She pulled me into a hug as we parted ways in the car park earlier. ‘When I’m back from Rome, you and I need to talk. Properly. Okay?’
‘Okay,’ I said. But something about the intense way she looked at me struck a strange chord inside me. A jumble of notes clashing deep in my belly. The chime in a film score that tells you to panic; the moment when everything changes.
Chapter 39.
I mess up at work. A developer calls one morning to ask where I am: the meeting we’d arranged slipped right out of my head. The drive to site is forty minutes, and the developer can’t wait, so after grovelling my apologies, we reschedule for next week.
Kelley summons me to her office, demands to know what’s going on. She’s tapping her pen against the giant jotter she keeps on her desk, fixing me with minty-green eyes as she waits for my reply. Her blonde bob is a blade against her set jaw. I feel like a contractor who’s got all their measurements wrong.
To my dismay, as I apologise, I realise I am fighting tears. I’ve never cried at work before, and I wasn’t intending on starting today, and certainly not in front of Kelley. ‘I took my eye off the ball.’
‘I shouldn’t need to tell you that forgetting a meeting is incredibly unprofessional, Neve.’ Kelley never raises her voice, because she doesn’t need to. Her power comes from her cast-iron composure. She’s like a monk out-staring a fly.
‘I know—’
‘If you need some time off, please take it.’ Her voice has softened, but only minutely. You’d have to know her to pick up on it. ‘But I’d ask you not to let your personal problems affect your work, and by turns, our reputation. It’s unfair on me and everyone else who works here.’
‘I know. I won’t. It won’t happen again.’
Back at my desk, I stare blankly at my copy of On Decorating. I brought it in, once Lara and I started talking again, propping it up on my desk as a reminder of how far I’d come. But now, it seems, everything’s going wrong. And I can’t find a way forward, of making things right.
Since she has to get her kicks where she can, I guess, my mother calls out my low mood. ‘You look very down in the dumps, Neve.’

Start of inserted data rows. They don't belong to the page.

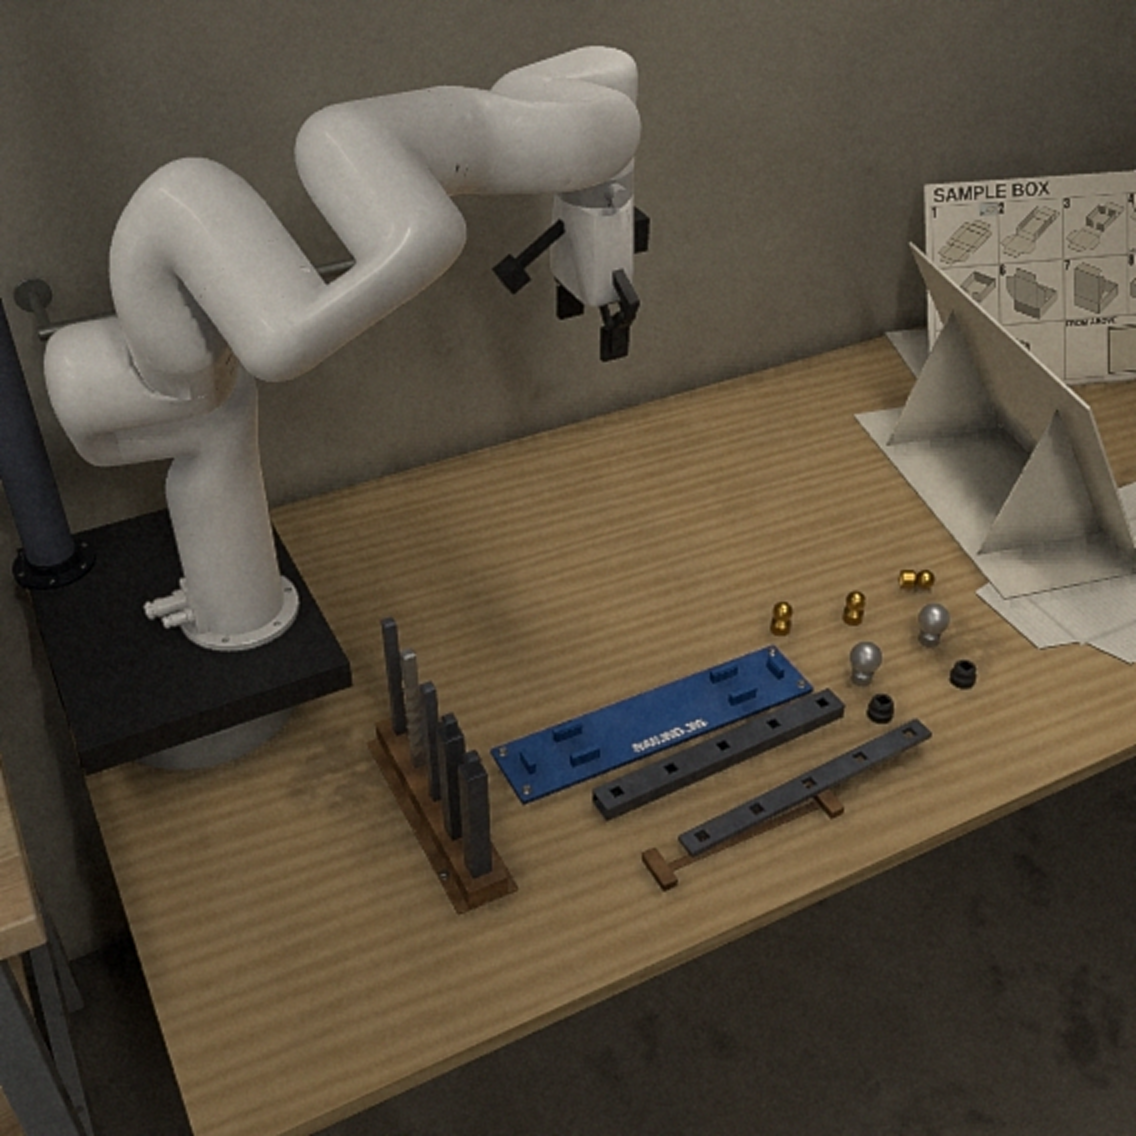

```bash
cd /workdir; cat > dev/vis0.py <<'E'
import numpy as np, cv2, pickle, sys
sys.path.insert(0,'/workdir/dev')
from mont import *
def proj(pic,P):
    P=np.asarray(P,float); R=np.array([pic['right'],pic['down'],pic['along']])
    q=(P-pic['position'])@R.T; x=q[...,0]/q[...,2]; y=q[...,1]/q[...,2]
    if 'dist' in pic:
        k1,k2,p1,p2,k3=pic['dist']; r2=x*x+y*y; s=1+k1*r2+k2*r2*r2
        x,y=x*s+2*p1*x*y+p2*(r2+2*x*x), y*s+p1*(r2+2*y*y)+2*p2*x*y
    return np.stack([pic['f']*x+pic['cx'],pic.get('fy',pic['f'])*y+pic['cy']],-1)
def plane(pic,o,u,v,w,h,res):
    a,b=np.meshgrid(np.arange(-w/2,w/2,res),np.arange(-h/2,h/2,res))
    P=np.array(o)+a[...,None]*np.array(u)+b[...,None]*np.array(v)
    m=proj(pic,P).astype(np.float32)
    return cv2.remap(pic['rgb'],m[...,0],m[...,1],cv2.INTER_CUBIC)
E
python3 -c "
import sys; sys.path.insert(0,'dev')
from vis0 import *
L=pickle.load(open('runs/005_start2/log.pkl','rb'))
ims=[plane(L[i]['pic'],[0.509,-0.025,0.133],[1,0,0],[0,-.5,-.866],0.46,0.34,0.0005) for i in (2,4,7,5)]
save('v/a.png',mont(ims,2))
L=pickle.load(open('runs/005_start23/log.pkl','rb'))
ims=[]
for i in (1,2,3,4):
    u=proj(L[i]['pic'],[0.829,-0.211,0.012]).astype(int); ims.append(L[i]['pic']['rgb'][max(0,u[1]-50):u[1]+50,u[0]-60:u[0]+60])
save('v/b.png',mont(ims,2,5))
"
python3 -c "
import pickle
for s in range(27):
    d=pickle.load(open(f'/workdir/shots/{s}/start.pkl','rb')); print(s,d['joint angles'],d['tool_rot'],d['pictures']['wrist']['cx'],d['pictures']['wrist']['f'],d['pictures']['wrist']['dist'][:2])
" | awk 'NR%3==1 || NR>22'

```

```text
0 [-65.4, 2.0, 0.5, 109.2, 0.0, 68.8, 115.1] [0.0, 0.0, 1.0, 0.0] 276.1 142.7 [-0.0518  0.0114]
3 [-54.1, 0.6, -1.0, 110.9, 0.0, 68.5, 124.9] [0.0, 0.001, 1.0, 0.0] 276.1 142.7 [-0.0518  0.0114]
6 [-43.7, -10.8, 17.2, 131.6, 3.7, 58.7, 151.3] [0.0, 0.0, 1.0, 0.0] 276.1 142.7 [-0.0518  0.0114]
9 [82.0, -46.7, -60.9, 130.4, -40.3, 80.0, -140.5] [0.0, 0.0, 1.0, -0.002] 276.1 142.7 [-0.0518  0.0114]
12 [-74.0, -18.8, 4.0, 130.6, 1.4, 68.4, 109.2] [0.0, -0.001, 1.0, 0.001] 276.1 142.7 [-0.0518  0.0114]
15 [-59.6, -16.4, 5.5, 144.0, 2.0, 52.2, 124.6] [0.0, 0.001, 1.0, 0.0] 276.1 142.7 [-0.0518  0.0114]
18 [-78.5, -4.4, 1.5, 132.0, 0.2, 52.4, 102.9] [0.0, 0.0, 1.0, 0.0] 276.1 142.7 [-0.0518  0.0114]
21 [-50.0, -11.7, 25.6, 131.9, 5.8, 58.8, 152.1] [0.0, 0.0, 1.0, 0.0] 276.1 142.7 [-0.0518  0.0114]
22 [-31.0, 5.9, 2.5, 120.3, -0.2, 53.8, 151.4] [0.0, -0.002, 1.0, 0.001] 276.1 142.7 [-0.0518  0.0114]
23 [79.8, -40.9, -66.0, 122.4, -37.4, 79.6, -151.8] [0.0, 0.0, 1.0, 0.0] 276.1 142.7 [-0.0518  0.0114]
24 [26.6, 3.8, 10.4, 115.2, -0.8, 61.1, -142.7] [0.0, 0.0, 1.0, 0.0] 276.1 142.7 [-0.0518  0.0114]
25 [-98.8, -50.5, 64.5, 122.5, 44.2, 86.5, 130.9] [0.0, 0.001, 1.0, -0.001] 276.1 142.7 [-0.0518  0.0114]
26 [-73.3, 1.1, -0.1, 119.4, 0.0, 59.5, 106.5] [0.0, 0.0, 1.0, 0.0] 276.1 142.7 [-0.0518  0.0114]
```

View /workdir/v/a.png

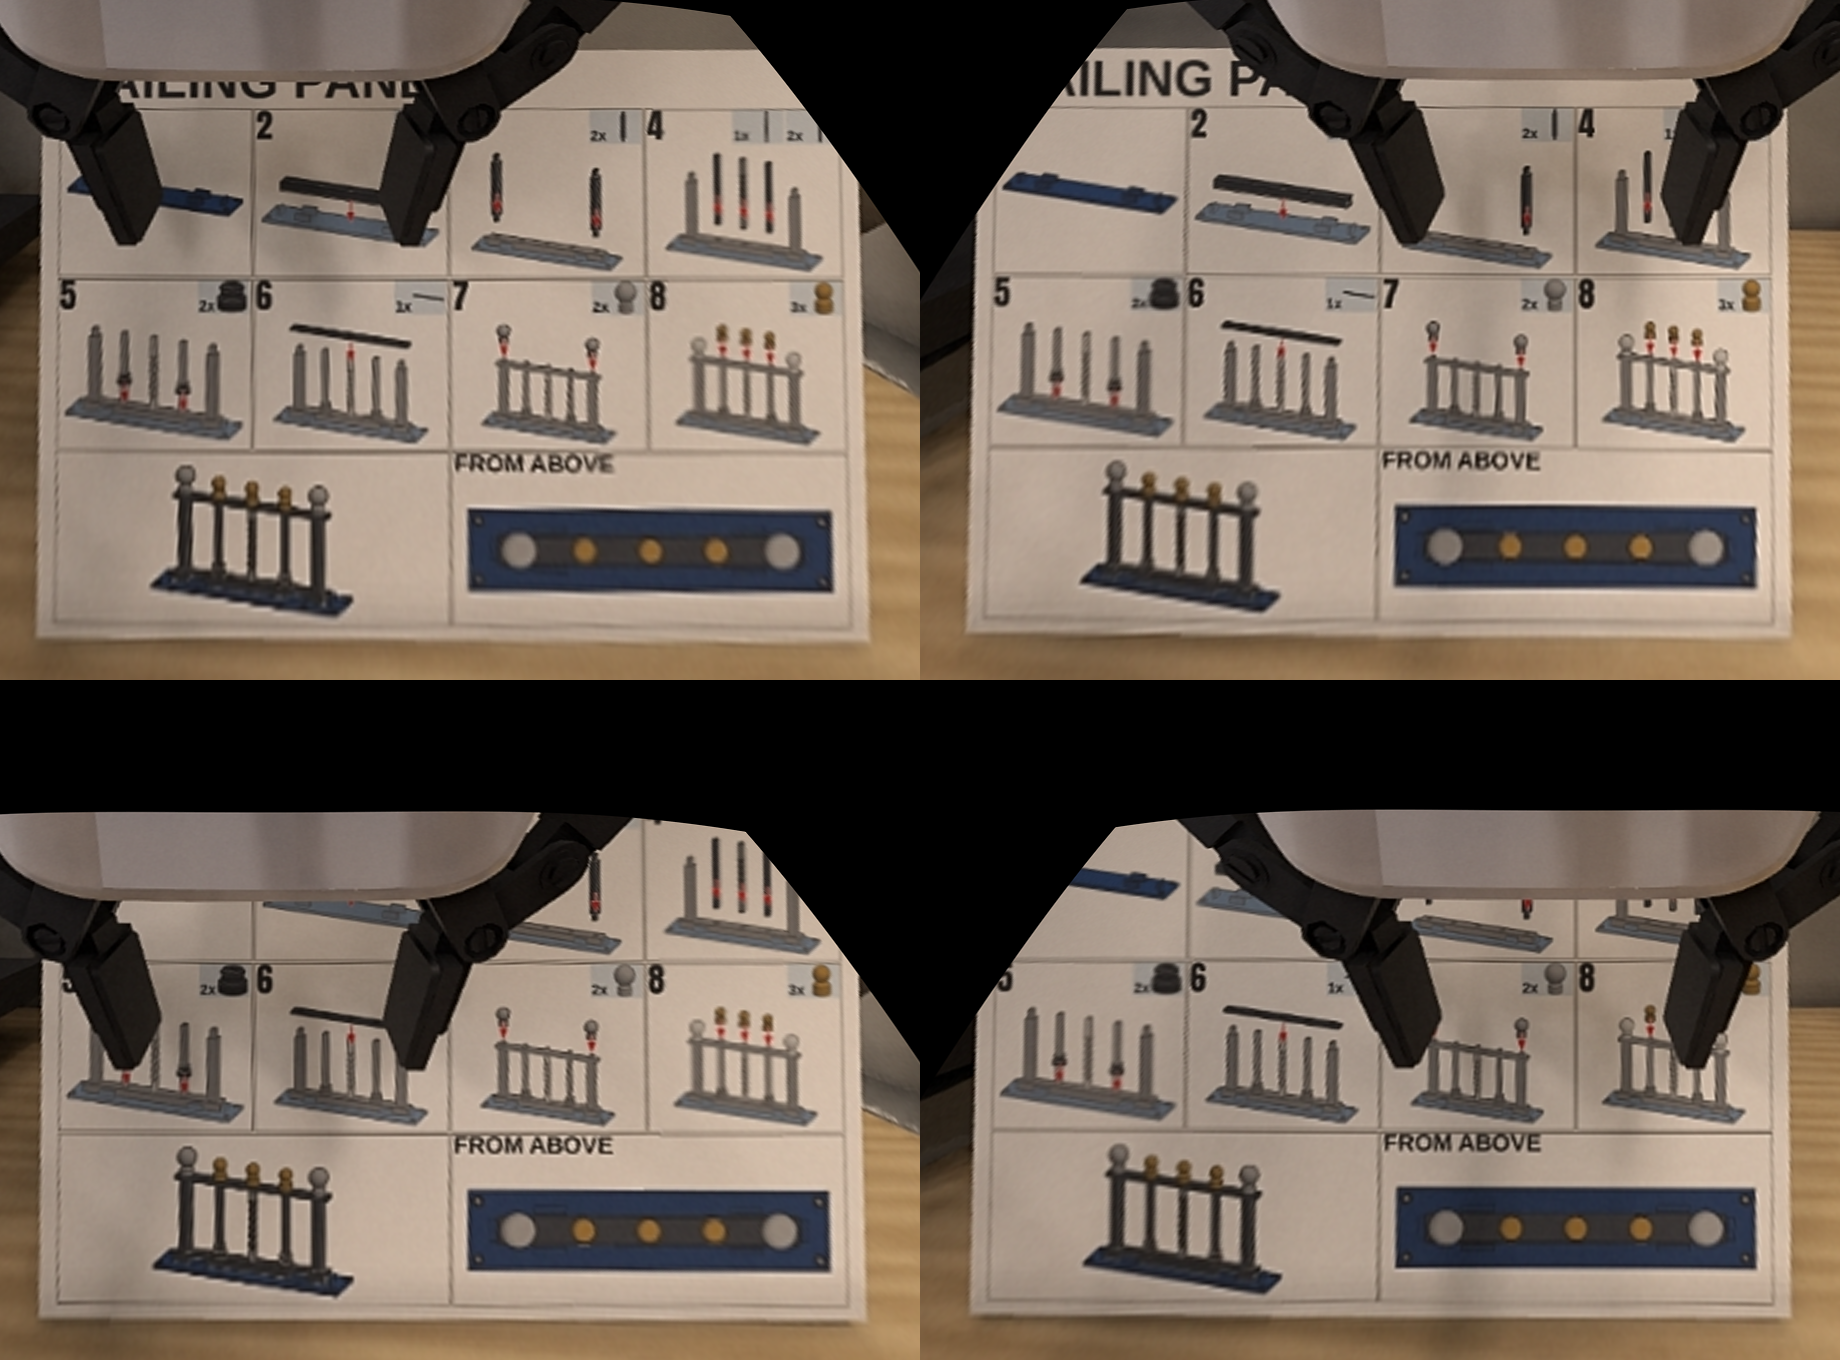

I’ve dropped in after my spin class with some chicken soup, because that’s what you’re supposed to do when someone has flu, isn’t it? But Mum’s evidently made a quick recovery. I find her in her bedroom – not ill in bed, but trying on dresses for a gig at the weekend. She looks hot and sheened with sweat, like she’s been taking garments on and off for hours. Her hair is wild, a slow-motion explosion. I resist the urge to pass her a headband.
‘Just tired,’ I tell her.
She peers at me. ‘Boy trouble?’
‘Man, not boy.’ Sometimes, I really do think her need to get on my tits is bordering on pathological.
‘Forget him, darling.’
‘Wow. Thanks. Wish I’d thought of that.’ I sit down on the edge of her bed.
‘I’m being serious.’
‘You met him for about five minutes when you were hammered. You don’t even know him.’
I hadn’t got round to telling her we were moving in together. I foresaw her condescension, the crap impression she’d do of a relationship expert, telling me it was far too soon and blah, blah, blah.
She shrugs, sways gently back and forth in front of the mirror. The dress she has on is smothered in silver sequins. It’s nice – though more Academy Awards than 3-star hotel bar. ‘I wasn’t talking about Ash.’
‘What?’
She makes eye contact with me via the mirror, because she prefers it that way. ‘I was talking about Jamie.’
‘You’ve lost me.’
‘From what I can work out, Ash is a nice boy. So he deserves you to appreciate him for who he is.’
‘Please stop calling him a boy. Also, you don’t know anything about it.’
‘Tell me I’m wrong, then.’
I feel a prickle of irritation at the back of my neck. ‘You said yourself Ash reminded you of Jamie, when you met him. You actually called him Jamie, several times. See, Mum, this is why when you drink, you never—’
‘Do you want to spend the rest of your life looking backwards?’